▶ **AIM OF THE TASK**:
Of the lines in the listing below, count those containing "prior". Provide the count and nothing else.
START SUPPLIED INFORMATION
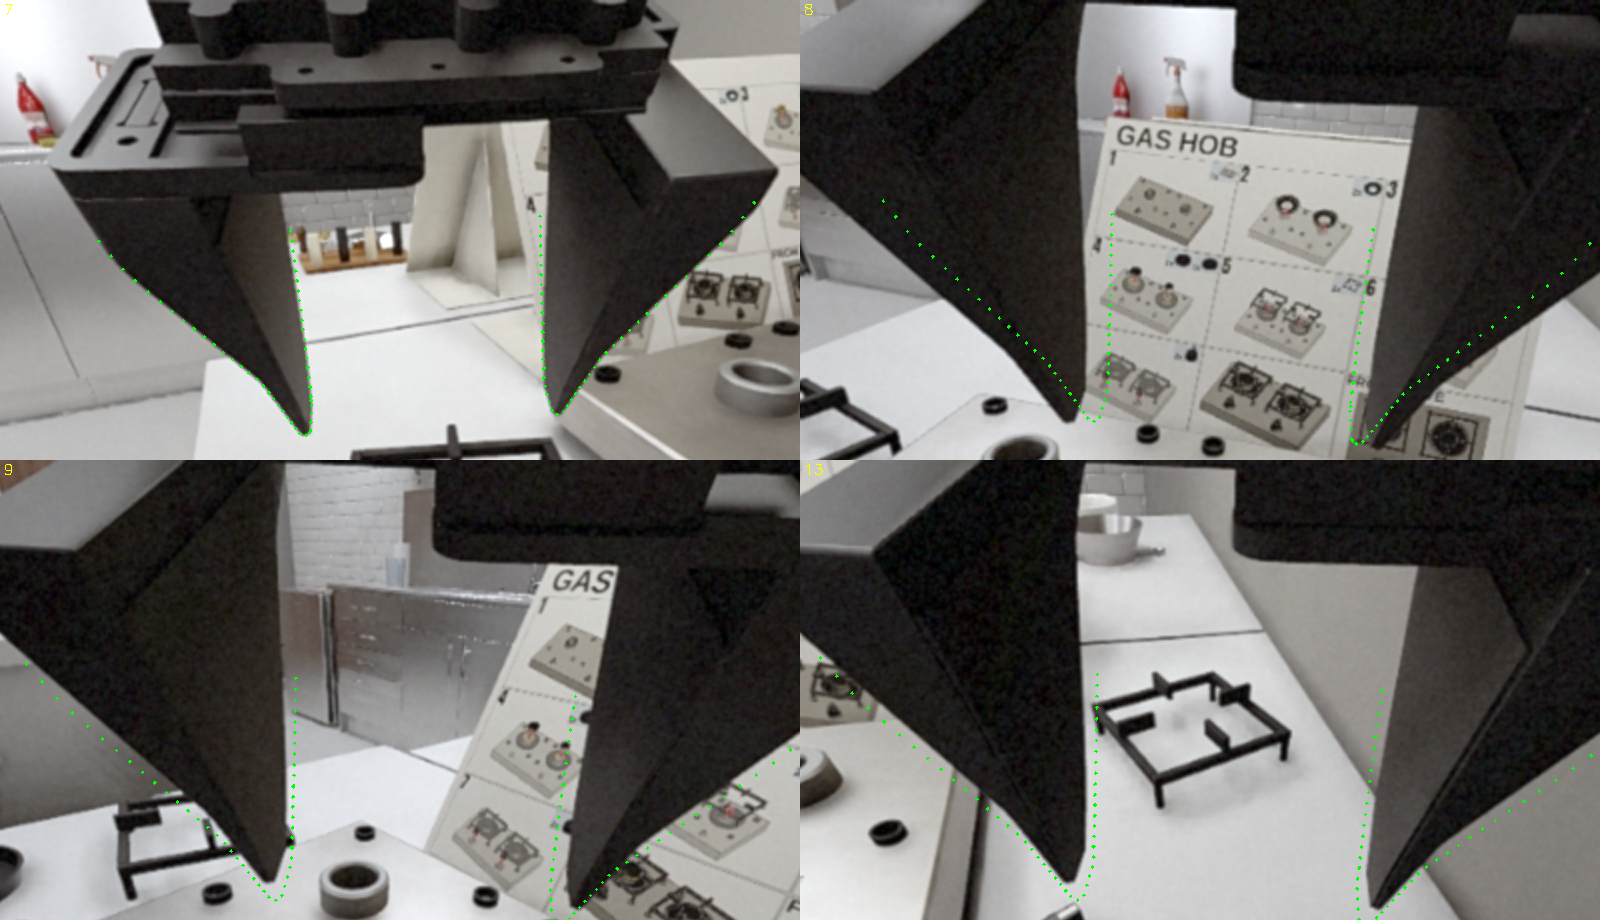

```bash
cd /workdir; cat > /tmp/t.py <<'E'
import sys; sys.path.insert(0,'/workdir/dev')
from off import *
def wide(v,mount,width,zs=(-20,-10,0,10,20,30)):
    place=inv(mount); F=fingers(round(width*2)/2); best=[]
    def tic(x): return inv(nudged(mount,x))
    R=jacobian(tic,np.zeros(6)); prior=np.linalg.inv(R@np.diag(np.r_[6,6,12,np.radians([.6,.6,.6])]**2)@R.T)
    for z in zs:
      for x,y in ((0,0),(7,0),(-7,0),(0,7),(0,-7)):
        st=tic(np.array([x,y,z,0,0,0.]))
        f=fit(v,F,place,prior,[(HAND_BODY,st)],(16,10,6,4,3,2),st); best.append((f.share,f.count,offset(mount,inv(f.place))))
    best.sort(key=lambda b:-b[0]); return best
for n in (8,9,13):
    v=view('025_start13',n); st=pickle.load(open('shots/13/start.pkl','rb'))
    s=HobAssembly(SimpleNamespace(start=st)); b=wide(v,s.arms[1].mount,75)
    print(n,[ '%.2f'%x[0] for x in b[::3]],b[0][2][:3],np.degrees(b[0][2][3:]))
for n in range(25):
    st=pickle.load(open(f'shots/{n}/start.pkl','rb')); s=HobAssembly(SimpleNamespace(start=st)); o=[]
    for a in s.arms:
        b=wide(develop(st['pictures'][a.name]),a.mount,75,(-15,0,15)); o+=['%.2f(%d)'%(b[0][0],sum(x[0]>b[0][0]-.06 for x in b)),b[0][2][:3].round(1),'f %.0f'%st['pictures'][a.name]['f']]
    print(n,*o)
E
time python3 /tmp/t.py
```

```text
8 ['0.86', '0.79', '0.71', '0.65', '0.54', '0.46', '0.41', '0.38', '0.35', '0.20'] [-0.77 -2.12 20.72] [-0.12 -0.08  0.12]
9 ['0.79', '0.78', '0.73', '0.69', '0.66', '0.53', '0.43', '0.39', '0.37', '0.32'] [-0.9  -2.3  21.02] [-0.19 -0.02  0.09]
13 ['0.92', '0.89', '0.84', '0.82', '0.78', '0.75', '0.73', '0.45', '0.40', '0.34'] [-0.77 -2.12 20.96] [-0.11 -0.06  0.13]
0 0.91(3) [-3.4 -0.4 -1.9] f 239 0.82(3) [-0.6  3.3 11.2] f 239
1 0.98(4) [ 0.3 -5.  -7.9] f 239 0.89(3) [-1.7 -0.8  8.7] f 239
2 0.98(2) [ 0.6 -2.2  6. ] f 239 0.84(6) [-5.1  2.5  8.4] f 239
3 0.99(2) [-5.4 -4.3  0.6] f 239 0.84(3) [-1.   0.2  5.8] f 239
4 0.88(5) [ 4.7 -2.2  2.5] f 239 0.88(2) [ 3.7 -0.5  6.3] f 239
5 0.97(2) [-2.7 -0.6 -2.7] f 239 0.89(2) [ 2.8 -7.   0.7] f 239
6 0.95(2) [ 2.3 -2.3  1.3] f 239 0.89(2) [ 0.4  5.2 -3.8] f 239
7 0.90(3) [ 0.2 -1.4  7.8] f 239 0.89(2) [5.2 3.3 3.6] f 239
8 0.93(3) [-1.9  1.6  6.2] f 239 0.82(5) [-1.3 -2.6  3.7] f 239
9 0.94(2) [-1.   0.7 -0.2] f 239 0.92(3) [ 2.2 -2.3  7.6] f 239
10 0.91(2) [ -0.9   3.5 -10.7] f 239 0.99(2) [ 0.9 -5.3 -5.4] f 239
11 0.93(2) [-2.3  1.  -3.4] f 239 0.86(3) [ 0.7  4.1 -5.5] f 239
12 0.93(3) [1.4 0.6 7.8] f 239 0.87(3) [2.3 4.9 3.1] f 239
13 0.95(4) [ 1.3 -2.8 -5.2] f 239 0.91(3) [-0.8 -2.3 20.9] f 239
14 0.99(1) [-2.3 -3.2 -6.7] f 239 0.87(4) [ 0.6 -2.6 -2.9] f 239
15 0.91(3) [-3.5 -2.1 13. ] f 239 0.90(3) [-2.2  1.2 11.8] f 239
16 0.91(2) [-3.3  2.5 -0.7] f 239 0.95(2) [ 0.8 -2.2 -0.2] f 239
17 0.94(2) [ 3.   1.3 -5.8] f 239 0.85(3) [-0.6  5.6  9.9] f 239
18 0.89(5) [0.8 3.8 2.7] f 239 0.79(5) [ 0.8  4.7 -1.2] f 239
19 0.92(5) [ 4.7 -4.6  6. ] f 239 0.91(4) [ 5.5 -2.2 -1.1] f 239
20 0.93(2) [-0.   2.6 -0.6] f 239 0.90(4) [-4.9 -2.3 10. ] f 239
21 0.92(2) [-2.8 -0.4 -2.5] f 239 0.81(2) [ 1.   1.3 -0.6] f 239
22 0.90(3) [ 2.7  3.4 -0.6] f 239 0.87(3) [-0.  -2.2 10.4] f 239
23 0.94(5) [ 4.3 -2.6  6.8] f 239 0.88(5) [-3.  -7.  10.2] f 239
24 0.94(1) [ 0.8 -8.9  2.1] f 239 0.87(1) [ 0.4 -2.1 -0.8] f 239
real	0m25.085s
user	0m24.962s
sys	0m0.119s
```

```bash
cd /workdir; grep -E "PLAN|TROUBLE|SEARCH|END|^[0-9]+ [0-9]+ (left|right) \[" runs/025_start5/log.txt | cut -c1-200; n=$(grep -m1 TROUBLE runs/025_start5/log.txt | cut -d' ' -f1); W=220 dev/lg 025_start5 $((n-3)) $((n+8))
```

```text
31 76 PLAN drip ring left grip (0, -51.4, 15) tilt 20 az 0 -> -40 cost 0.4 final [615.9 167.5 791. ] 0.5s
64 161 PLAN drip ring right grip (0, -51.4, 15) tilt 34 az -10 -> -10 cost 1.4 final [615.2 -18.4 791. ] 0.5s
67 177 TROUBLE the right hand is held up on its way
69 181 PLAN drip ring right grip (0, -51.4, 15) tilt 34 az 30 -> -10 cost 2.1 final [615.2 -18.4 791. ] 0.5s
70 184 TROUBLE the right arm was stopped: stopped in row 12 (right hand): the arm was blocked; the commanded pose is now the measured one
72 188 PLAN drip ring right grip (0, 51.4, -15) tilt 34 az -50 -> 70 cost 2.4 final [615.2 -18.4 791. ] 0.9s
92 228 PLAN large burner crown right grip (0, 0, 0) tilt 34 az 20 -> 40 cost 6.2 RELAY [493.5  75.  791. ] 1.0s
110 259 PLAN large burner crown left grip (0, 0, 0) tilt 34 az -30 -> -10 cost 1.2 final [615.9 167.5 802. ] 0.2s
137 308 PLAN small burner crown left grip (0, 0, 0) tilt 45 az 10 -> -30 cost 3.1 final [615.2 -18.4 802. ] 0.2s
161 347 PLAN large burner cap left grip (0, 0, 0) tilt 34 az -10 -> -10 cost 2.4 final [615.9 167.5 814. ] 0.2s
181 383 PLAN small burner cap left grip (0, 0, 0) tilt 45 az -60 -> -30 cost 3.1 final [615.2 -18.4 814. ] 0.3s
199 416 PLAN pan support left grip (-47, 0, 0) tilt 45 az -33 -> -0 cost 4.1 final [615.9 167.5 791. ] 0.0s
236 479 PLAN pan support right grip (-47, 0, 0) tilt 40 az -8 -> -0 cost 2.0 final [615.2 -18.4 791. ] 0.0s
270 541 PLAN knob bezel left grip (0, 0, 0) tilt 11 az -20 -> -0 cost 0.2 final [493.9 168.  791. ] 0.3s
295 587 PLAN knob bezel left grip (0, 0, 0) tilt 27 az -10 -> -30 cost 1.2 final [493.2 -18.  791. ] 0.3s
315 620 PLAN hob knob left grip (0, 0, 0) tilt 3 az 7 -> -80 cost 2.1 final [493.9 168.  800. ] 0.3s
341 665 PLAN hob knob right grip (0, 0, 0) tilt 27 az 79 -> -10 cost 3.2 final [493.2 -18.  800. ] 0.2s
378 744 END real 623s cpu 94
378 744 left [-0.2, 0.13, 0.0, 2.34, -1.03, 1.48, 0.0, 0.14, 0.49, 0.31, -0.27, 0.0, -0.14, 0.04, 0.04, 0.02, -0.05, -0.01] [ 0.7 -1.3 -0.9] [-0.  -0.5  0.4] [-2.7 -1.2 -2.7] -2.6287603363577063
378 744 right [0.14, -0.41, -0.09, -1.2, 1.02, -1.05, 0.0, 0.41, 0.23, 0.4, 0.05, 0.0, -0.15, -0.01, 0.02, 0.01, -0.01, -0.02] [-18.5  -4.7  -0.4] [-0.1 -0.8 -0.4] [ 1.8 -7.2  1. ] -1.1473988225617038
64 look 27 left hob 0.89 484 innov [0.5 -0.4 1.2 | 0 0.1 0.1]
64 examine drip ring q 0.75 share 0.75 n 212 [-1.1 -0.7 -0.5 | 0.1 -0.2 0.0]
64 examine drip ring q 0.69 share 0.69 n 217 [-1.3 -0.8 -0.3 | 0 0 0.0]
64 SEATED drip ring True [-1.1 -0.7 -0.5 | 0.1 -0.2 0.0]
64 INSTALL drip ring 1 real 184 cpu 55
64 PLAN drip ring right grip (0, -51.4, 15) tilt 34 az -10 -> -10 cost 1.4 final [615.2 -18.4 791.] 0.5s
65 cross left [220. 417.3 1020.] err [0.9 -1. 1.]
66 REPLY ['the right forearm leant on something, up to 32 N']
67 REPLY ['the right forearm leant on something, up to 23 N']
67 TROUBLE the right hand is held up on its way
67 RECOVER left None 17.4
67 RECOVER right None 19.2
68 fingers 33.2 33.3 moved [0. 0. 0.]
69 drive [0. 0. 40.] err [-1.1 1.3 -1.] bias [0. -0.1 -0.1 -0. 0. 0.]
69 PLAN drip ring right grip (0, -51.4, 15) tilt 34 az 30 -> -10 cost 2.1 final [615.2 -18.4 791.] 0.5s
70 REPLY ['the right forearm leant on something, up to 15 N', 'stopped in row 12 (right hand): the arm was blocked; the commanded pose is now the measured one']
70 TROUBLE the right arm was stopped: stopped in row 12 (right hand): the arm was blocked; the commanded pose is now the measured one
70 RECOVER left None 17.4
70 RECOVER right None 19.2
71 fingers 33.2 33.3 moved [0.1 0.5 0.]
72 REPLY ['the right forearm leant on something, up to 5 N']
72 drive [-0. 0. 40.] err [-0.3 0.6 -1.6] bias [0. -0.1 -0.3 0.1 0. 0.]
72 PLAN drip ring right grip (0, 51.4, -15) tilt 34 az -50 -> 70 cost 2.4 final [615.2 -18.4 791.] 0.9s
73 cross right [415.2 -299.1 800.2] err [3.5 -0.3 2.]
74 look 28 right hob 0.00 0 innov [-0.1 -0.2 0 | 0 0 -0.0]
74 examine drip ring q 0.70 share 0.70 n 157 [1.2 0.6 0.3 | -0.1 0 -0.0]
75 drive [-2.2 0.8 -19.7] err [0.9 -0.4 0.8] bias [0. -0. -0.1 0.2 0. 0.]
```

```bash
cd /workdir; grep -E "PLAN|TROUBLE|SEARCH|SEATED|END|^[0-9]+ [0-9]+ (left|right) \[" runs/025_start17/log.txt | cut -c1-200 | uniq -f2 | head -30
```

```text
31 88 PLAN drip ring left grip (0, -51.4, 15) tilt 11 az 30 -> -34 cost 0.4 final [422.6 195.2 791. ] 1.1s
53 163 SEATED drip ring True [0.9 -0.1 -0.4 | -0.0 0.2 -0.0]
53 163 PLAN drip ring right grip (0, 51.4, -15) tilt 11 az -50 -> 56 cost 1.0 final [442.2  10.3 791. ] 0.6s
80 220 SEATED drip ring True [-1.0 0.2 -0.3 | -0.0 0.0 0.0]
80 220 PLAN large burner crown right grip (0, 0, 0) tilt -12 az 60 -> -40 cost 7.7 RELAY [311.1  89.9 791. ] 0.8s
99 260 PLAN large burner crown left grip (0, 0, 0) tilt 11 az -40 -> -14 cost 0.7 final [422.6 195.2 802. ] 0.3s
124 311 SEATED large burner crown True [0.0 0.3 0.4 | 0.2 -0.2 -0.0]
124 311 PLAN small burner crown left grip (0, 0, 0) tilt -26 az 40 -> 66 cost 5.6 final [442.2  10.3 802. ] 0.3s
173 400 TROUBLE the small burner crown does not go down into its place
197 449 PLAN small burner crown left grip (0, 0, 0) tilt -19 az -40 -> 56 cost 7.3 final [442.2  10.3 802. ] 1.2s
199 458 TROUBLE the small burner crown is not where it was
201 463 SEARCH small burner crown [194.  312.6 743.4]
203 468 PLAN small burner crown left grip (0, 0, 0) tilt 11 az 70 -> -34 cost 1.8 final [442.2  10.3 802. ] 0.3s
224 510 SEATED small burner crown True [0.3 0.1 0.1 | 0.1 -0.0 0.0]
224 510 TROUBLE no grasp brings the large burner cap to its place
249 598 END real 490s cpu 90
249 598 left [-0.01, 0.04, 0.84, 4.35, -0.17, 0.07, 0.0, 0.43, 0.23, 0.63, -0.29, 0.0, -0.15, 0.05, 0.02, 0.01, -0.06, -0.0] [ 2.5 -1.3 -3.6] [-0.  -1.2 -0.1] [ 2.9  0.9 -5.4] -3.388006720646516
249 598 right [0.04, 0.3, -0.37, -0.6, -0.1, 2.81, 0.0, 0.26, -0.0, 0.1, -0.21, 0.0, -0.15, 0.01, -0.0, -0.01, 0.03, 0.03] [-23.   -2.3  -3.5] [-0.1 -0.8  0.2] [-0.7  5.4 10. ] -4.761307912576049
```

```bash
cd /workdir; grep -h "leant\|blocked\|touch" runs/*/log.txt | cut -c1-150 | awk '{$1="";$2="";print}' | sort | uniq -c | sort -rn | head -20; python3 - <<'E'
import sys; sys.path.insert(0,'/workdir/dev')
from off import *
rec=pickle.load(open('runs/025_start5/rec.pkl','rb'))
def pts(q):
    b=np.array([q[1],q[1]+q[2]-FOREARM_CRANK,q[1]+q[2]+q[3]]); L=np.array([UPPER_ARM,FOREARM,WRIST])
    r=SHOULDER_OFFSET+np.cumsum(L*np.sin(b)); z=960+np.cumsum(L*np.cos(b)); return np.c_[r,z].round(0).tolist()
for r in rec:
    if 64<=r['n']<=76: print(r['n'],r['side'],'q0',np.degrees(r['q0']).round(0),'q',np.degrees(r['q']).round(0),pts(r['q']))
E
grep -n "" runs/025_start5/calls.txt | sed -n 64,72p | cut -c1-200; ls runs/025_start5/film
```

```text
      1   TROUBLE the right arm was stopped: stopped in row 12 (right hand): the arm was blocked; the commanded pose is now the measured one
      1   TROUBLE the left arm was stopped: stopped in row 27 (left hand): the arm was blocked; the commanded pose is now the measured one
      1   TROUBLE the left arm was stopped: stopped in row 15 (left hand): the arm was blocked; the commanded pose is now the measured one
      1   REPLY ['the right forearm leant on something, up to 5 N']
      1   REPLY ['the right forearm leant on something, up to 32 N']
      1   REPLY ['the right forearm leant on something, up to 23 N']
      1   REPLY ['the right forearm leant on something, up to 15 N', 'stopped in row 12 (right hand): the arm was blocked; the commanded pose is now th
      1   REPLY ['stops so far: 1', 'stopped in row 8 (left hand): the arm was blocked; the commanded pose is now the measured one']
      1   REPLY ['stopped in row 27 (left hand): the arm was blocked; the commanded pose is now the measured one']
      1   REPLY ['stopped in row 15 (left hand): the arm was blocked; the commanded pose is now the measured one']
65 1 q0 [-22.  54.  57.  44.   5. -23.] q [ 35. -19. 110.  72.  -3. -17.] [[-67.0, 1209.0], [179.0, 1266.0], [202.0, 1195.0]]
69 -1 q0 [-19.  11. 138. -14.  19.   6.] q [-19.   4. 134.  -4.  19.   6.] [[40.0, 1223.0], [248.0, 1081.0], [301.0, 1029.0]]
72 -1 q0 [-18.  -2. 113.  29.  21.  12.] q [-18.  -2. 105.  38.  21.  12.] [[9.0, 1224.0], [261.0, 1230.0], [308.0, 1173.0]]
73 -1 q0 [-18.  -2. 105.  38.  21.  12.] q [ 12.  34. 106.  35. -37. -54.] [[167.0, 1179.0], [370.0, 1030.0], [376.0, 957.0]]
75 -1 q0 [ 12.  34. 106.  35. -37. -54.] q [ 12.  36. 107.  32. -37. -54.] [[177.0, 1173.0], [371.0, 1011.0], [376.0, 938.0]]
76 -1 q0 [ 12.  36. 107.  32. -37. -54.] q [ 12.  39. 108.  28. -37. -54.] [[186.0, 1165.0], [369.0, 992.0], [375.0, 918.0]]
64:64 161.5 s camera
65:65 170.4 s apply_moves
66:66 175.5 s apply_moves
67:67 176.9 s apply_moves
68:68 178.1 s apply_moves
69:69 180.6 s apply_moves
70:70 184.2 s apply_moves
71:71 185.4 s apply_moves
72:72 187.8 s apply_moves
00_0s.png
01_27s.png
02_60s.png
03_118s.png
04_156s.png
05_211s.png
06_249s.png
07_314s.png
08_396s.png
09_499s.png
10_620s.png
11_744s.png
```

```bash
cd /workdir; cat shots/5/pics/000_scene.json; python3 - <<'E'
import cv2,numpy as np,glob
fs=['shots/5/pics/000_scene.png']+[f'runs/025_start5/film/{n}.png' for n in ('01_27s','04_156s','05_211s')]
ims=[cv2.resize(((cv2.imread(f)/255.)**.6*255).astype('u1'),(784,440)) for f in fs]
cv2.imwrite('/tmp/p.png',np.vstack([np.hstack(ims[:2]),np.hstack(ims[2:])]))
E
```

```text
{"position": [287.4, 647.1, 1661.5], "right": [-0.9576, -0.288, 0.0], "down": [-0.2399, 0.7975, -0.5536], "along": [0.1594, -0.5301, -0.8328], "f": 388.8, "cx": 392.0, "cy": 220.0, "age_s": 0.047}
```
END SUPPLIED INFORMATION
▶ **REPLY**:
2